Pero históricamente fue el espacio en el que se plasmó la imaginación y el trabajo de la gran mayoría de los realizadores, comenzando por Fellini, que filmó allí todas sus películas, pero también los demás, que recreaban en escenarios de ficción realidades de otras latitudes. En esta reconstrucción ficcional me incluyo a mí mismo, por ejemplo con Pasión de amor, cuya historia debía ambientarse en Turín: a excepción de unos exteriores de la guarnición militar, que rodé en un parque turinés de los Saboya, todos los interiores los armé en Cinecittà. Y sin embargo se imponía la atmósfera de ese remoto puesto de frontera, perdido en un paisaje casi desértico. Lo mismo hice con La familia y La cena, que hipotéticamente transcurren en el barrio de Prati, y también con La terraza.

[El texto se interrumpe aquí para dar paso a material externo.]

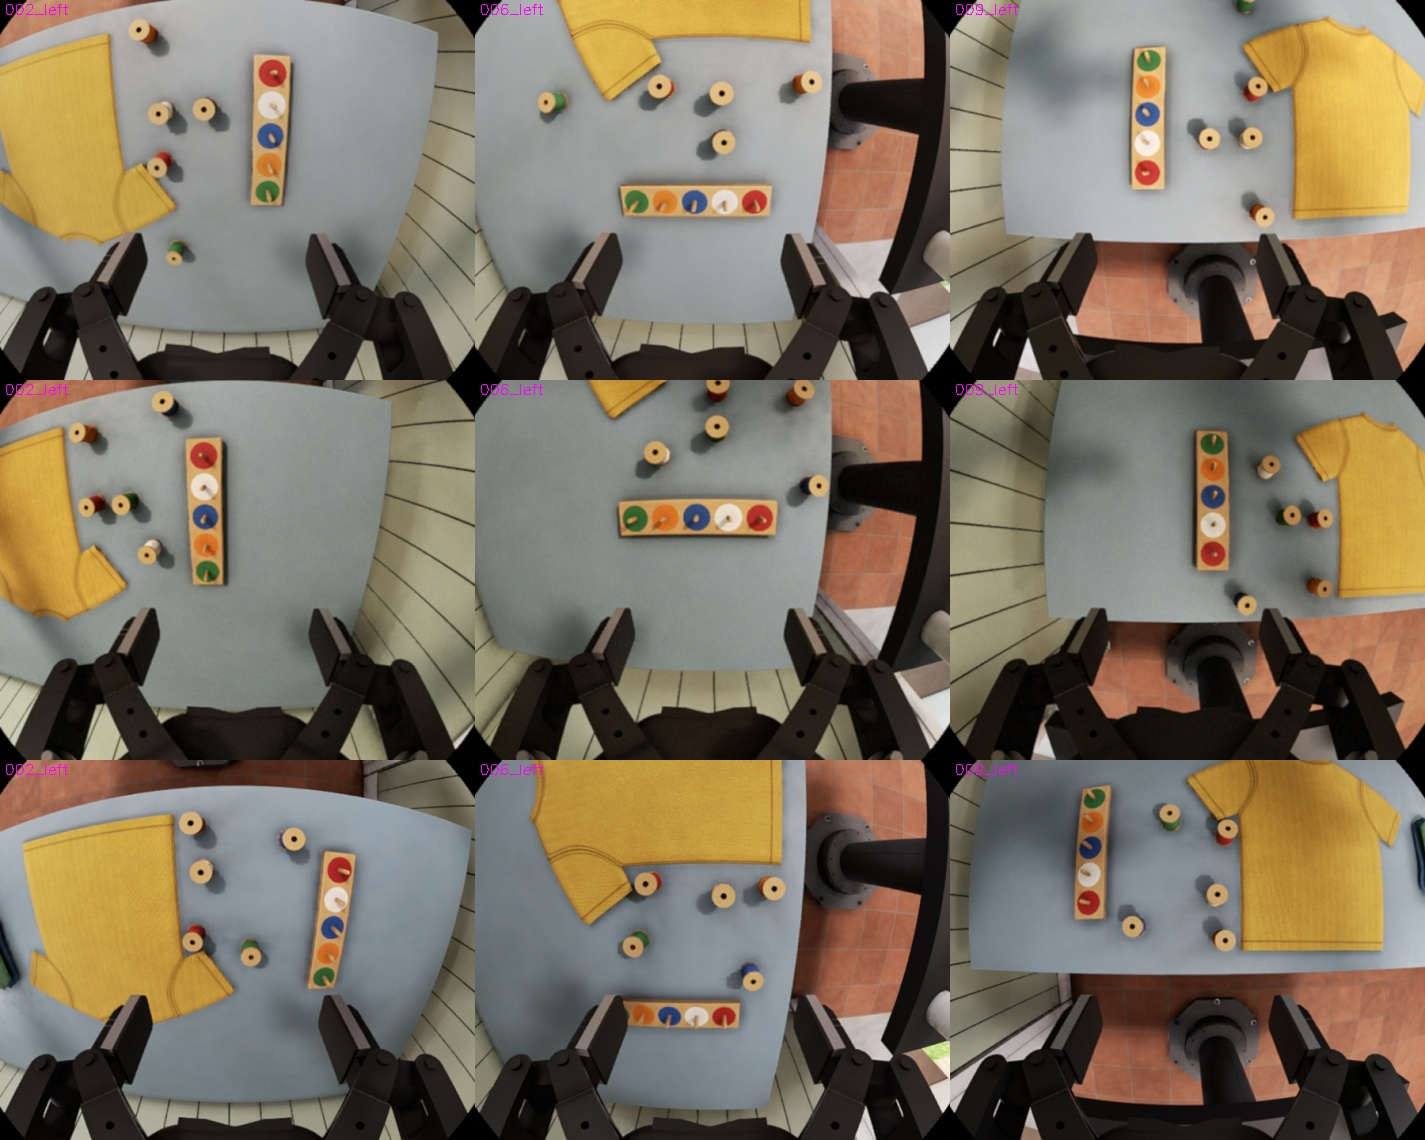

Y en el mundo de reconstrucciones de Cinecittà ocurren ciertas convergencias curiosas. Por ejemplo, si se observan detenidamente los decorados callejeros en los que tienen lugar la acción de Pandillas de Nueva York (Gangs of New York), se descubrirá que son los mismos de Competencia desleal (Concorrenza sleale), aunque las épocas en que se sitúa la acción son muy distintas. Ocurrió que Martin Scorsese vio Competencia... y me dijo que le interesaba filmar escenas de su película en los mismos decorados que habíamos armado en Cinecittà. Y así lo hizo; dejamos en pie las escenografías de nuestra película, que narra hechos de la Roma de 1938, cuando en Italia se declararon las “leyes raciales”, y Scorsese le hizo algunos retoques: cambió los letreros de relojerías yotros negocios y puso otros, bares irlandeses con nombres en inglés, y ahí filmó Pandillas de Nueva York, que está ambientada en la vieja Nueva York de 1865. En algún sentido, esta elección de un notable regista estadounidense reafirma la vigencia de Cinecittà en lo que le otorgó su prestigio histórico: más allá de las diferencias de costo y de sus ventajas técnicas, es uno de los escasos reductos del mundo de la industria del cine donde se pueden construir espacios ficcionales con el respaldo de un artesanado de privilegio, que ademá se entrega con pasión al trabajo, y con el entorno de una atmósfera excepcional.
Este texto de Scola es el prólogo al libro Habíamos amado tanto a Cinecittà, de Néstor Tirri, que editorial Paidós distribuye por estos días en Buenos Aires.